For the first time in eight years, Apple is free from all patent litigation plights with a major technology firm – breaking bread with Qualcomm this week after settling with Samsung last year. As unprecedented and unexpected as the laying down of weapons might seem, it signals something Faultline predicted long ago – that Apple could never gain a significant foothold in 5G without Qualcomm.
News of the dismissal of all litigation between the two companies, which includes an undisclosed payment to Qualcomm and the signing of a six-year chipset license agreement, was shortly followed by Intel controversially canning its 5G mobile modem exploits to focus on developing 5G modems for PCs and smart home devices, as well as continuing with 3G and 4G modems.
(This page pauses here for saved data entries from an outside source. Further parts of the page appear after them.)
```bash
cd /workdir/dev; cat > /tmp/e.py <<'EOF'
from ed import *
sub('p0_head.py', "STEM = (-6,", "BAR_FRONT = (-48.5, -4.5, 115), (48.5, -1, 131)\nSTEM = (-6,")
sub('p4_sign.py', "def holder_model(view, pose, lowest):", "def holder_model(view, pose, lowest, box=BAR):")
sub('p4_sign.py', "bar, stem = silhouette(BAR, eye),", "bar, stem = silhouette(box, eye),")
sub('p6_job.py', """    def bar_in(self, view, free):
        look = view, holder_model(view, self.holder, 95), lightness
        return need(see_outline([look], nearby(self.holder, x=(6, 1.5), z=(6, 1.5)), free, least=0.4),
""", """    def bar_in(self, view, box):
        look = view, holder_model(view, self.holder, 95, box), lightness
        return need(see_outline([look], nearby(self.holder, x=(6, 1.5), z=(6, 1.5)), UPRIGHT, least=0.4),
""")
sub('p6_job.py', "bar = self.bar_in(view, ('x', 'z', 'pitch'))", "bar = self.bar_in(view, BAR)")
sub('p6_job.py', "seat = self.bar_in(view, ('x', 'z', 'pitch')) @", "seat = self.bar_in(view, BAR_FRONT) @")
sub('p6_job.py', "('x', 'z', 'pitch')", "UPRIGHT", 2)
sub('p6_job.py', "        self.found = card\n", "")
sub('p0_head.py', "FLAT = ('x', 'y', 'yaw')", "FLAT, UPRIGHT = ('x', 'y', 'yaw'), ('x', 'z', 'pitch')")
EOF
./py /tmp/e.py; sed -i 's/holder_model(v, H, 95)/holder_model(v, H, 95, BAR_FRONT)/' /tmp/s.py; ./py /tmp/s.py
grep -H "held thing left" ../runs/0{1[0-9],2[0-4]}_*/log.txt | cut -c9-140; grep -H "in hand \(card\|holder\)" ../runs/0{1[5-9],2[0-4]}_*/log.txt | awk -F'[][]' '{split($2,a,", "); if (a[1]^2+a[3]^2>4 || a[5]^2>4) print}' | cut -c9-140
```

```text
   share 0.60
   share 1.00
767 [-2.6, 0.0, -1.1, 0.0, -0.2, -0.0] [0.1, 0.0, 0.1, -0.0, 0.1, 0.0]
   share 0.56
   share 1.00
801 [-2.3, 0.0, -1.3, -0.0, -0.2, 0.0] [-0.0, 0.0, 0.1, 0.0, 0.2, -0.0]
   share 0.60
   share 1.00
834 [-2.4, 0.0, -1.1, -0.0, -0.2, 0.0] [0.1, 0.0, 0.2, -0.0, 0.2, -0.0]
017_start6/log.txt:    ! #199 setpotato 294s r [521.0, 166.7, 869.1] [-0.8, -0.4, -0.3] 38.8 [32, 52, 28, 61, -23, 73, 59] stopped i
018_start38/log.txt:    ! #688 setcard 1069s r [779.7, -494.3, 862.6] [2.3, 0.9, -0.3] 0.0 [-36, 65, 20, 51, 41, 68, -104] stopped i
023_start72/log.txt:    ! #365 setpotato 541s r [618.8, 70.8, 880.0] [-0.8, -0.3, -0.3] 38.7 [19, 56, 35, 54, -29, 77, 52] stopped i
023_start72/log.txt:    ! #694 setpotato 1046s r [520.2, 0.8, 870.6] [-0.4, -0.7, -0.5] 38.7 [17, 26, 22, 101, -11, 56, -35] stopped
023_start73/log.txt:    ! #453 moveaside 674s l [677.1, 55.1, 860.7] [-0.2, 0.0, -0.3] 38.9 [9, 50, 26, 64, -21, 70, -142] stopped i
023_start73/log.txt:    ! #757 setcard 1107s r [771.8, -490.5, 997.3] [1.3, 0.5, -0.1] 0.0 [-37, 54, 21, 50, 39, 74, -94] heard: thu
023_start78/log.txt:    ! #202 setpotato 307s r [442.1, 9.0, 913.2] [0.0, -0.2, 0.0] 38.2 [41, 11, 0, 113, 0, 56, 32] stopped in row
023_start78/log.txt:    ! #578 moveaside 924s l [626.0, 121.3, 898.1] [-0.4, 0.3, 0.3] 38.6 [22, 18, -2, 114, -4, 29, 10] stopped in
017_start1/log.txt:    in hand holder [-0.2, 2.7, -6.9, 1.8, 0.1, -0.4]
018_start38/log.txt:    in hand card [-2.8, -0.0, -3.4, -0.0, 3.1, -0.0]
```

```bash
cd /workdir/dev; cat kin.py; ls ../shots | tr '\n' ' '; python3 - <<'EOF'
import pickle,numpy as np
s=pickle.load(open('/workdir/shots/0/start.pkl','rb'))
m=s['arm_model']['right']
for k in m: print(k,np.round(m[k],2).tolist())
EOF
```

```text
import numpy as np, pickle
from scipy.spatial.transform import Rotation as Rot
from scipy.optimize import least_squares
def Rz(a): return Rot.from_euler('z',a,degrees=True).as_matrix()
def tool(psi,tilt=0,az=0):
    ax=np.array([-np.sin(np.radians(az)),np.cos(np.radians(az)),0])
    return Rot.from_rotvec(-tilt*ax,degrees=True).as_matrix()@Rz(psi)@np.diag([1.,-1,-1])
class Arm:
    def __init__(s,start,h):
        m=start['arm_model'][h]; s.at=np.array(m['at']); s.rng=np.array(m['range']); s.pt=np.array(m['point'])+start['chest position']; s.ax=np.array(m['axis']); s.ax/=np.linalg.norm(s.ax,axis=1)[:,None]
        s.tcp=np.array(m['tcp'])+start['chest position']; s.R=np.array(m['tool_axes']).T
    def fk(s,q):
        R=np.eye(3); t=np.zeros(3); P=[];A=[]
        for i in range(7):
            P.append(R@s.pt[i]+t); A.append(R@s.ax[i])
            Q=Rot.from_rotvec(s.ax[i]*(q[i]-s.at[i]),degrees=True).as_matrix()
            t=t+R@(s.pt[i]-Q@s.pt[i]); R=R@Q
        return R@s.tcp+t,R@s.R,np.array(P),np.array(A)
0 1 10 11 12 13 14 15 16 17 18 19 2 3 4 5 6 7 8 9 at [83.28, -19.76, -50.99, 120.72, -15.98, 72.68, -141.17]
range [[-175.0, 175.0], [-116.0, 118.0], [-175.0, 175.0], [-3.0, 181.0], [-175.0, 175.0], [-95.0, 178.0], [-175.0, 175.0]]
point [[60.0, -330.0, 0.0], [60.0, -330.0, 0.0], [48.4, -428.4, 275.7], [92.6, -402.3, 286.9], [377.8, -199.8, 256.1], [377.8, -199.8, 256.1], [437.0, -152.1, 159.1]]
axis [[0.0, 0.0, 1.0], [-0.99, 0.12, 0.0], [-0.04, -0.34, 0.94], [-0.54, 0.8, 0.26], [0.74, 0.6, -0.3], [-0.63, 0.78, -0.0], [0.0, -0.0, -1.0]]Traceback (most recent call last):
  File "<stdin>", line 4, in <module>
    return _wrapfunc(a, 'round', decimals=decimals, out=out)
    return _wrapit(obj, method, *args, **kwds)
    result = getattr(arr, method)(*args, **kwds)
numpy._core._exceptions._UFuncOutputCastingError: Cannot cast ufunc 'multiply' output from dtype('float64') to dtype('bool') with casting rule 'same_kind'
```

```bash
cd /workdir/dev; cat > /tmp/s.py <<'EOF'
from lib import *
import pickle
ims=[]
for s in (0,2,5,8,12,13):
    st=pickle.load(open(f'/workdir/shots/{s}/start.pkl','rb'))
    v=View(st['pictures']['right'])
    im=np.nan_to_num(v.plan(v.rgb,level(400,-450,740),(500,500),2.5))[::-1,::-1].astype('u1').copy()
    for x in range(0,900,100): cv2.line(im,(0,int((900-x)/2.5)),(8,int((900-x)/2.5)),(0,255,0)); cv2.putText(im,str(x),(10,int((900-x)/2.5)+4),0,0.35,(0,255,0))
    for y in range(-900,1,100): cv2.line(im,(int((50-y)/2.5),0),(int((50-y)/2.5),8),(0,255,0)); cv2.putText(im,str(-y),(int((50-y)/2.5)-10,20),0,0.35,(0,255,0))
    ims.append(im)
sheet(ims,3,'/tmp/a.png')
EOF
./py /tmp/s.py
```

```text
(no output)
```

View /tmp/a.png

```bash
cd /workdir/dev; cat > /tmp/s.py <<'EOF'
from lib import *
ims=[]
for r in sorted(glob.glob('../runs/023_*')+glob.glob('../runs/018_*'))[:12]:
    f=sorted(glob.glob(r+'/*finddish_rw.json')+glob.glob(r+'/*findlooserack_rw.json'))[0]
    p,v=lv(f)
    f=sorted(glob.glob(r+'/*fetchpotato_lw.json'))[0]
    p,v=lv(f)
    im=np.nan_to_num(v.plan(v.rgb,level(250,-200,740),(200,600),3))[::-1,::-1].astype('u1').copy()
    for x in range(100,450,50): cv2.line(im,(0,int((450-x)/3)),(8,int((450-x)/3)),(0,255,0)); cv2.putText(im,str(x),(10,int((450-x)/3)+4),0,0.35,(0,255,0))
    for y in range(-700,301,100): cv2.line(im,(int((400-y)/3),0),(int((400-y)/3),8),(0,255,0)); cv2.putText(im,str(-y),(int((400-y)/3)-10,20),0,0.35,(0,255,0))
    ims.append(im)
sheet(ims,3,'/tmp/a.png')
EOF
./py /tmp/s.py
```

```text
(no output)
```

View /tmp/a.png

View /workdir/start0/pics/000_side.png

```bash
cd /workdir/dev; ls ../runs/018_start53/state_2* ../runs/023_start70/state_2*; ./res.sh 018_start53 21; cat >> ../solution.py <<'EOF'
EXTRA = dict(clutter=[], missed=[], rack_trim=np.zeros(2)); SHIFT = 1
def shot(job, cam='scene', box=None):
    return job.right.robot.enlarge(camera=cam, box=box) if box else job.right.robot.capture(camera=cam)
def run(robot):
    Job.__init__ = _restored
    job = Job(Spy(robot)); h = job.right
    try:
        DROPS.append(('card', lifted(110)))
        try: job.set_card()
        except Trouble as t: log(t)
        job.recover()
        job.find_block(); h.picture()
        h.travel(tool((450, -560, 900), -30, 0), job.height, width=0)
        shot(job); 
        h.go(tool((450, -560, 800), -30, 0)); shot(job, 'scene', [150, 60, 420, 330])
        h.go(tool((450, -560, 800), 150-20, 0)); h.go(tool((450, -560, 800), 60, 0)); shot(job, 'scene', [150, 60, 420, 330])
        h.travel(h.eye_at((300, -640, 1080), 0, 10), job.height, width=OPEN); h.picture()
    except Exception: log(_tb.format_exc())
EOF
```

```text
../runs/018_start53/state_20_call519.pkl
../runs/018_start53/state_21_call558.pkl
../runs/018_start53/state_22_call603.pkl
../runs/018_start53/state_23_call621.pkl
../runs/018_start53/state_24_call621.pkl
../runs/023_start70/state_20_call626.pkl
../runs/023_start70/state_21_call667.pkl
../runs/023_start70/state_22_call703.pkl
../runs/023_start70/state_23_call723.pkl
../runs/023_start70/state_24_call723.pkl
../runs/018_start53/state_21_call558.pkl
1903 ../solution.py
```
There is no doubt Intel’s announcement triggered the beginning of the end in the ongoing Apple-Qualcomm debacle.
Intel’s supposed shortcomings in the development of a sufficient modem for the first 5G iPhone have leaked out in recent reports since Chipzilla became the sole smartphone modem supplier last year. Ultimately and against the vast majority of industry odds (excluding ours), it means a Qualcomm Snapdragon 5G iPhone should arrive by 2020.
Faultline initially doubted Intel’s ability to build an acceptable 5G modem within 18 months of Samsung and Qualcomm and we actually went as far to suggest it might never be able to build one outright – so we were right on the money again. Apple would have been waiting until at least 2020 for an Intel part which only existed as a prototype which we now know will never see the light of day. This is essentially what the ongoing FTC court case concerns – Qualcomm having a part ready to rumble, while the only other chip firms able to supply such a component are Samsung, or from China (although Trump’s trade war virtually blocked that route), or – more unlikely still – from startups.
Rewind to November 2017 when we ran the headline “Split from Qualcomm could leave Apple in 5G dust” when the point was hit home how Qualcomm has been making waves in modem development, reaching Gigabit download speeds in lab environments using its X50 5G modem chipset in combination with its SDR051 TF transceiver chip – showing how Qualcomm aims to supply multiple parts of the 5G ecosystem. In past eco-system ramp ups, it has been 9 months to 12 months ahead of rivals with early silicon.
Then in February this year, we updated readers on the proceedings between Qualcomm and the FTC after Apple and Qualcomm had each presented their closing arguments. Faultline concluded that the lengthy discussion of events within the courtroom at the time combined to imply an inevitable outcome in which Qualcomm would be let off the hook.
Now that’s the smugness out of the way, we promise, but it’s a fine feeling knowing our readers continue to be ahead of the curve.
A value hasn’t been publicly placed on the payment received by Qualcomm, but we estimate Apple has coughed up somewhere in the region of $10 billion to $12 billion. Either way, Qualcomm’s next set of financial results should include a mysteriously large lump on the books. But even $12 billion could be a smaller sum than what Apple might have had to recoup from developing a 5G modem from scratch and as many modem casualties in the past have illustrated, from Broadcom to Nvidia to Freescale, it is tough to beat Qualcomm at its strongest game.
“We are very excited about the opportunity in 5G and the ‘cloudification’ of the network, but in the smartphone modem business it has become apparent that there is no clear path to profitability and positive returns,” Intel CEO Bob Swan said in a statement. “5G continues to be a strategic priority across Intel, and our team has developed a valuable portfolio of wireless products and intellectual property. We are assessing our options to realize the value we have created, including the opportunities in a wide variety of data-centric platforms and devices in a 5G world.”
The settlement comes only a month after Qualcomm secured its third and most significant win against its once fierce adversary Apple, with a jury in the US District Court of California ruling against the iPhone maker and ordering it to sign over a check for $31 million, following similar decisions in Germany and China this year. At the time, Qualcomm mocked Apple in a statement saying, “we are gratified that courts all over the world are rejecting Apple’s strategy of refusing to pay for the use of our IP.” However, these patents are not related to modem processors and Qualcomm therefore highlighted they are not essential to practice any cellular standard.”
Just imagine an army of Apple lawyers twiddling their thumbs wondering what to do now and praying Apple’s now infamous legal spree is reignited soon, somehow. Indeed, even esteemed members of Apple’s own legal team may have fallen victim to the element of surprise given how lawyers were presenting closing arguments in a Southern California courtroom the day prior to the joint announcement from Apple and Qualcomm.